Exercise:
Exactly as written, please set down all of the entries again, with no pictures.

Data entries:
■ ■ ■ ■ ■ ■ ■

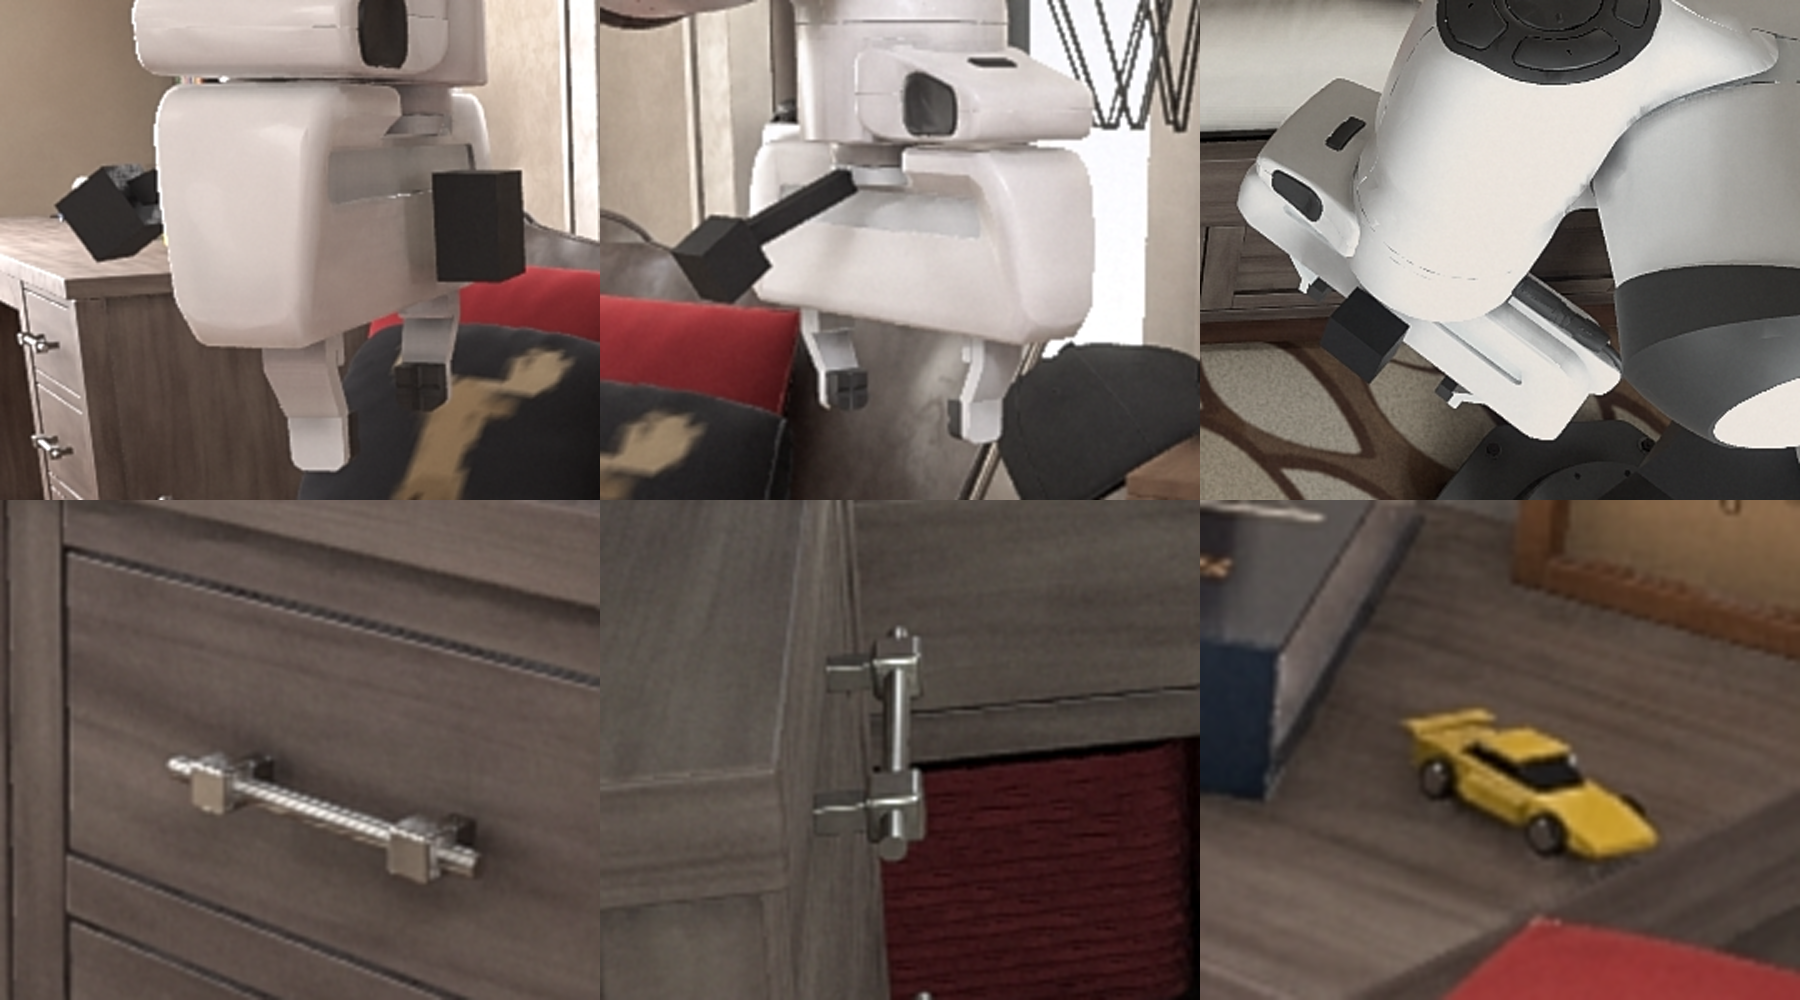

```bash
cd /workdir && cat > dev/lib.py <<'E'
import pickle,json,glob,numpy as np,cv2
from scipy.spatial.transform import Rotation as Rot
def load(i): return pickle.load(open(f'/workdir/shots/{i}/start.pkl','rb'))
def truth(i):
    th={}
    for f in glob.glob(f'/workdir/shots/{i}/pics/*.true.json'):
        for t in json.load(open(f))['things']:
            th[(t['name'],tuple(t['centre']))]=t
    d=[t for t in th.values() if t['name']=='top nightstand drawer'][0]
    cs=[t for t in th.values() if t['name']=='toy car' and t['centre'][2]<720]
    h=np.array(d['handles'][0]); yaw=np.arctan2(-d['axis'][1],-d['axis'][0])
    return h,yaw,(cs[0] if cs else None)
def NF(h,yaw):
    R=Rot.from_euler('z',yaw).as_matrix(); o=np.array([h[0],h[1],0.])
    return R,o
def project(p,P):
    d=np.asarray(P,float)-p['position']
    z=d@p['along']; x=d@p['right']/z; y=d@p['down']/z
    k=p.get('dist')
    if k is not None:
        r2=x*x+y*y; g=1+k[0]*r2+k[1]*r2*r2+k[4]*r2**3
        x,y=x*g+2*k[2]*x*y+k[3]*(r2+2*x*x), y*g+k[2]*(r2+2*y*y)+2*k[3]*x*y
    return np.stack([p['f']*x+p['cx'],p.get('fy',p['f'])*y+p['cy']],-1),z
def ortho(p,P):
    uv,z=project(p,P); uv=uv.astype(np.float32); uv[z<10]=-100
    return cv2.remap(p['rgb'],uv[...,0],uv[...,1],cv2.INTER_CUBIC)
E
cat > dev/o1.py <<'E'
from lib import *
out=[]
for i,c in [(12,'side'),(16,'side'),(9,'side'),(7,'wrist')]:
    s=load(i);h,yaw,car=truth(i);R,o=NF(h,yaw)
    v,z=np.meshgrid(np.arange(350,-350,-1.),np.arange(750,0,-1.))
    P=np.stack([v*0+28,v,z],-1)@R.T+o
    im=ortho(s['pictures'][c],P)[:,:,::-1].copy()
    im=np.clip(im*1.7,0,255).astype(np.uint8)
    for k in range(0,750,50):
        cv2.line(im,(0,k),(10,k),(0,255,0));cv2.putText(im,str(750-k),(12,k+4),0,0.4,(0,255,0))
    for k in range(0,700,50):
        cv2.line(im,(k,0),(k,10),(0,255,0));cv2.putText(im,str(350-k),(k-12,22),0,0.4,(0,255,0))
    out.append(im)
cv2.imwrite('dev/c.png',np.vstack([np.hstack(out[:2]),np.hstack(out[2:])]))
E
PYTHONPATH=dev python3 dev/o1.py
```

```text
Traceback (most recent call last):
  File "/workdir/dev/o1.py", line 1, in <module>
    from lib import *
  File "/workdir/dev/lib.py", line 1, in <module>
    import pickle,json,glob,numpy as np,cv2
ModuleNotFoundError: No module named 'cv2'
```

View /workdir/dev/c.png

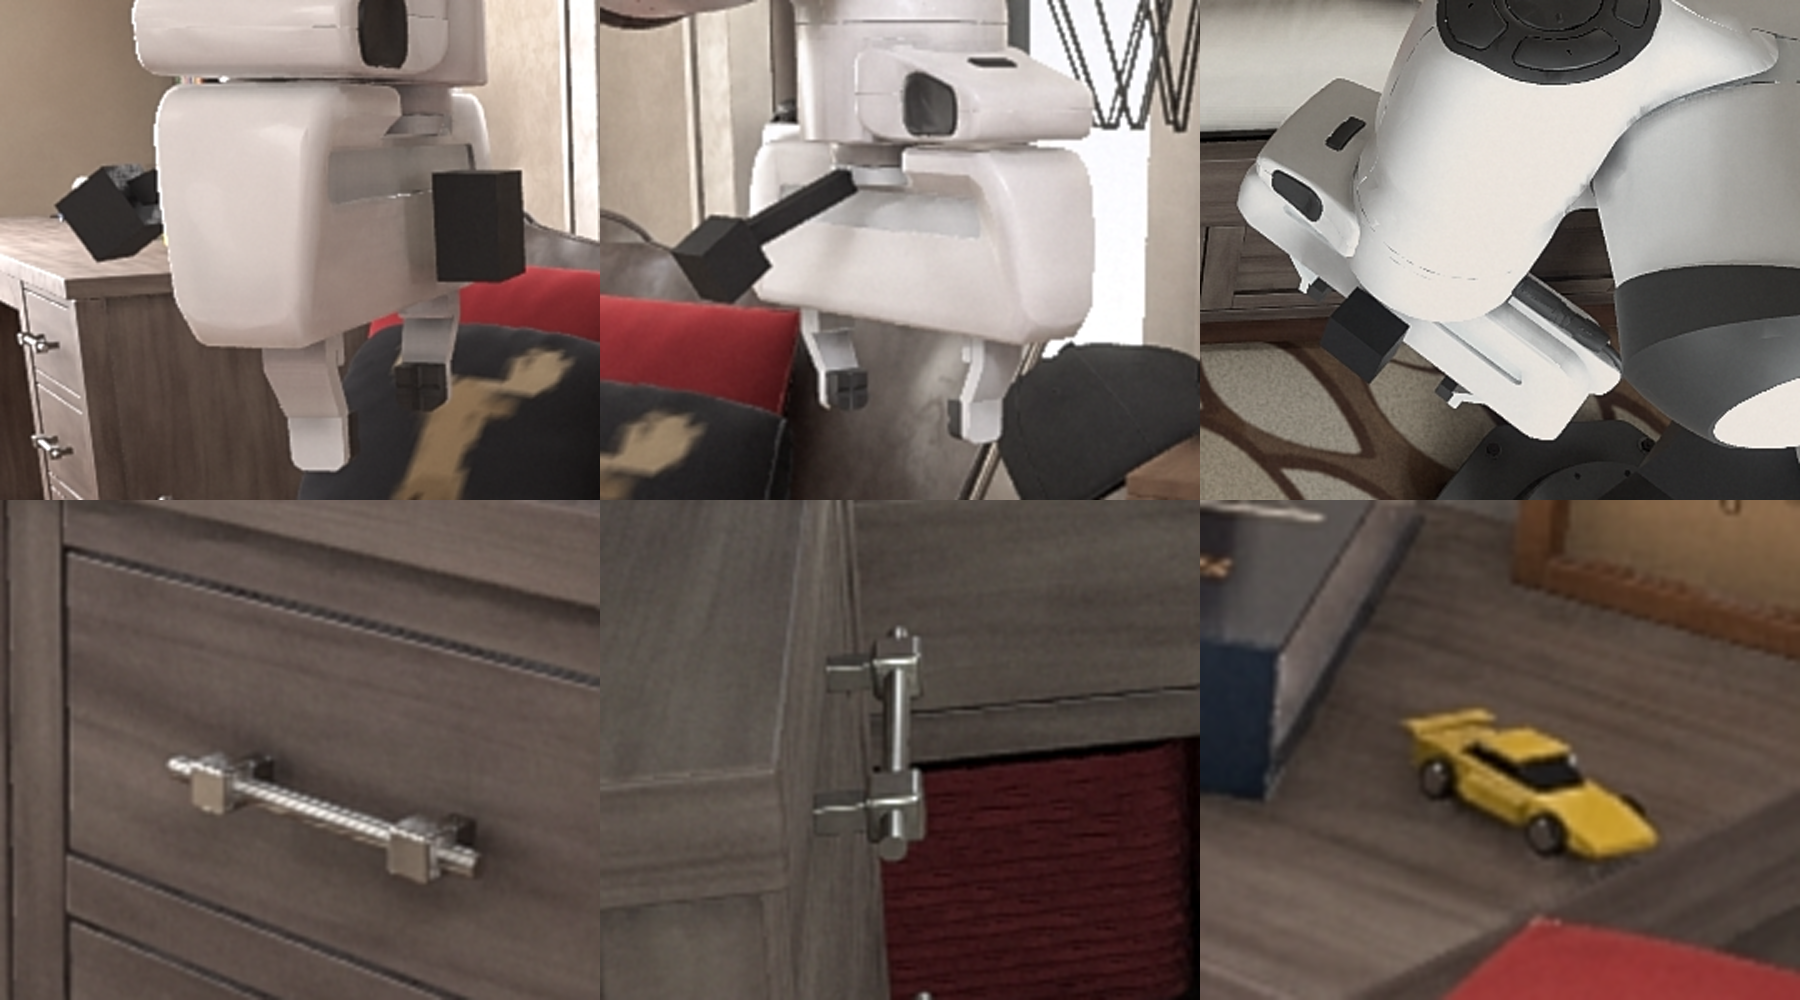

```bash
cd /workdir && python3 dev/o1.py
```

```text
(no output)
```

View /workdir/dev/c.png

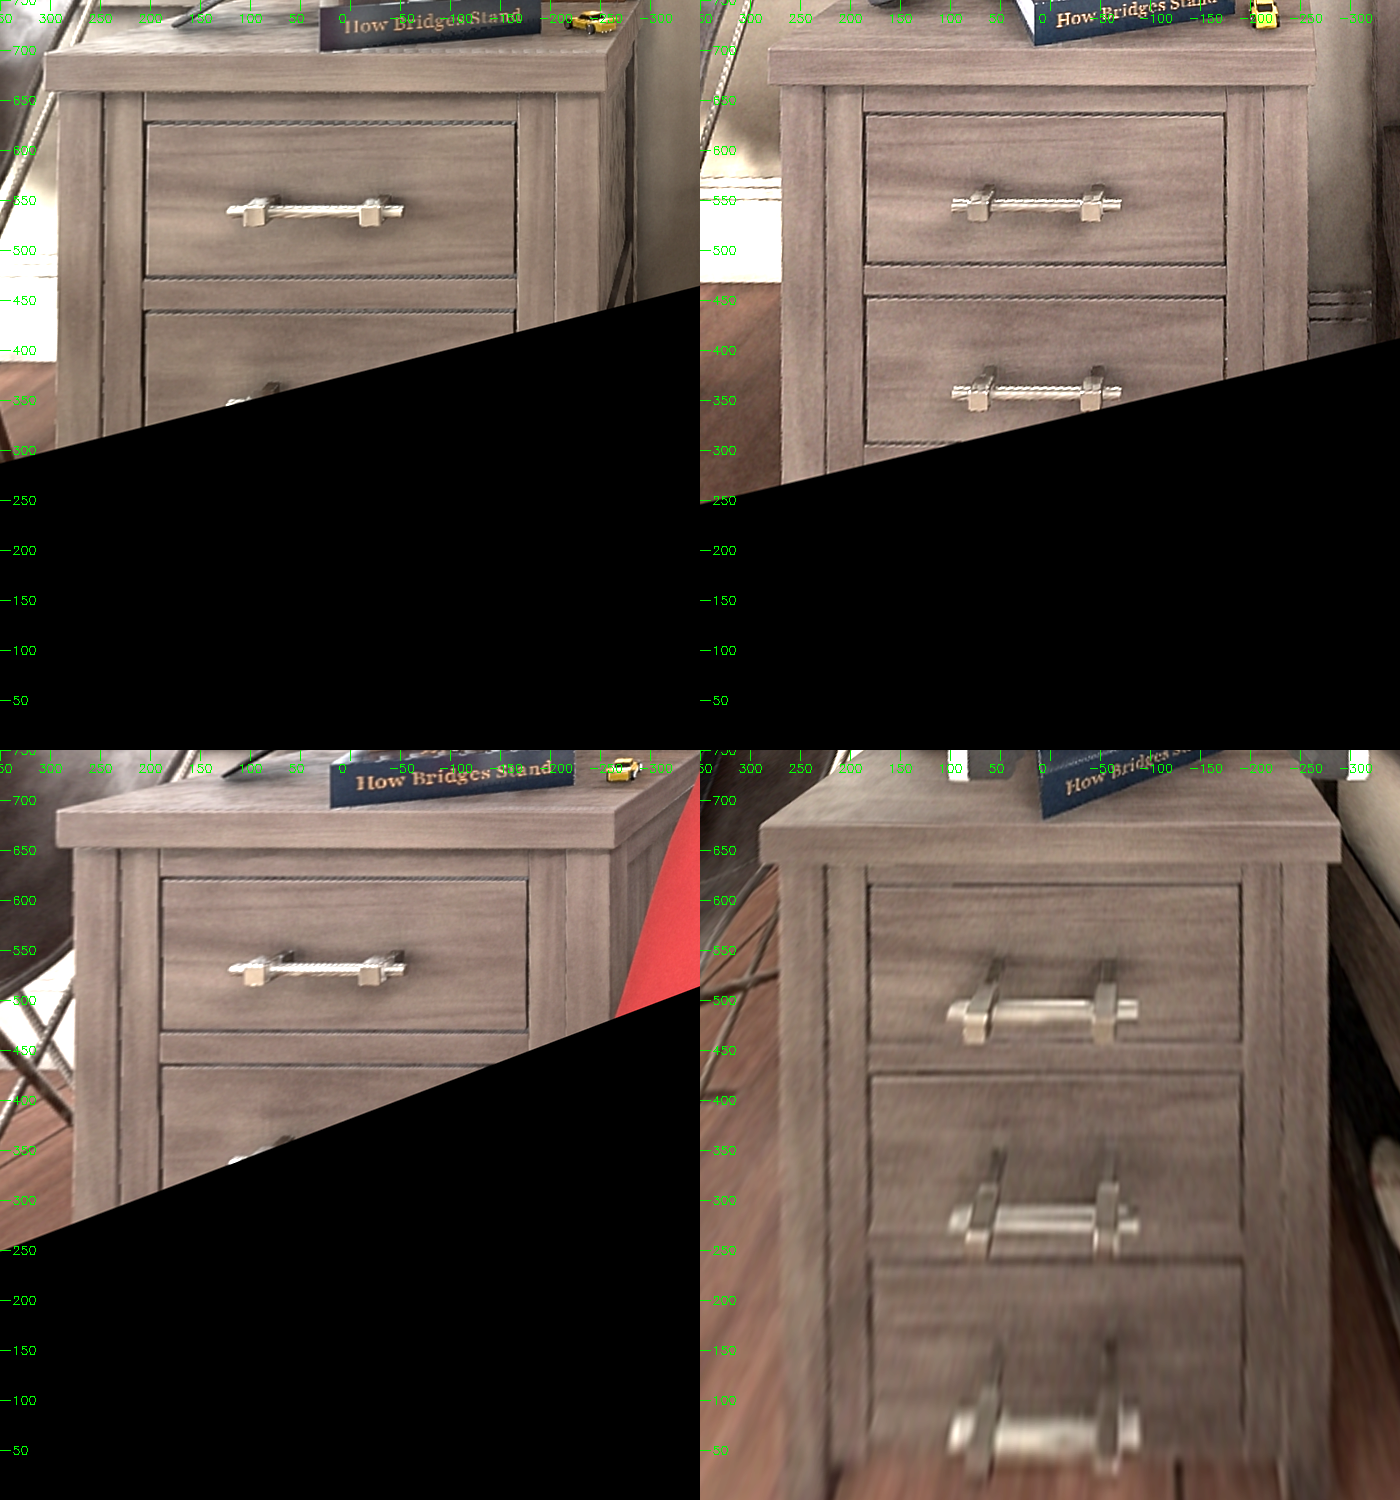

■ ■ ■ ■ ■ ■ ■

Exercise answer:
```bash
cd /workdir && cat > dev/lib.py <<'E'
import pickle,json,glob,numpy as np,cv2
from scipy.spatial.transform import Rotation as Rot
def load(i): return pickle.load(open(f'/workdir/shots/{i}/start.pkl','rb'))
def truth(i):
    th={}
    for f in glob.glob(f'/workdir/shots/{i}/pics/*.true.json'):
        for t in json.load(open(f))['things']:
            th[(t['name'],tuple(t['centre']))]=t
    d=[t for t in th.values() if t['name']=='top nightstand drawer'][0]
    cs=[t for t in th.values() if t['name']=='toy car' and t['centre'][2]<720]
    h=np.array(d['handles'][0]); yaw=np.arctan2(-d['axis'][1],-d['axis'][0])
    return h,yaw,(cs[0] if cs else None)
def NF(h,yaw):
    R=Rot.from_euler('z',yaw).as_matrix(); o=np.array([h[0],h[1],0.])
    return R,o
def project(p,P):
    d=np.asarray(P,float)-p['position']
    z=d@p['along']; x=d@p['right']/z; y=d@p['down']/z
    k=p.get('dist')
    if k is not None:
        r2=x*x+y*y; g=1+k[0]*r2+k[1]*r2*r2+k[4]*r2**3
        x,y=x*g+2*k[2]*x*y+k[3]*(r2+2*x*x), y*g+k[2]*(r2+2*y*y)+2*k[3]*x*y
    return np.stack([p['f']*x+p['cx'],p.get('fy',p['f'])*y+p['cy']],-1),z
def ortho(p,P):
    uv,z=project(p,P); uv=uv.astype(np.float32); uv[z<10]=-100
    return cv2.remap(p['rgb'],uv[...,0],uv[...,1],cv2.INTER_CUBIC)
E
cat > dev/o1.py <<'E'
from lib import *
out=[]
for i,c in [(12,'side'),(16,'side'),(9,'side'),(7,'wrist')]:
    s=load(i);h,yaw,car=truth(i);R,o=NF(h,yaw)
    v,z=np.meshgrid(np.arange(350,-350,-1.),np.arange(750,0,-1.))
    P=np.stack([v*0+28,v,z],-1)@R.T+o
    im=ortho(s['pictures'][c],P)[:,:,::-1].copy()
    im=np.clip(im*1.7,0,255).astype(np.uint8)
    for k in range(0,750,50):
        cv2.line(im,(0,k),(10,k),(0,255,0));cv2.putText(im,str(750-k),(12,k+4),0,0.4,(0,255,0))
    for k in range(0,700,50):
        cv2.line(im,(k,0),(k,10),(0,255,0));cv2.putText(im,str(350-k),(k-12,22),0,0.4,(0,255,0))
    out.append(im)
cv2.imwrite('dev/c.png',np.vstack([np.hstack(out[:2]),np.hstack(out[2:])]))
E
PYTHONPATH=dev python3 dev/o1.py
```

```text
Traceback (most recent call last):
  File "/workdir/dev/o1.py", line 1, in <module>
    from lib import *
  File "/workdir/dev/lib.py", line 1, in <module>
    import pickle,json,glob,numpy as np,cv2
ModuleNotFoundError: No module named 'cv2'
```

View /workdir/dev/c.png


```bash
cd /workdir && python3 dev/o1.py
```

```text
(no output)
```

View /workdir/dev/c.png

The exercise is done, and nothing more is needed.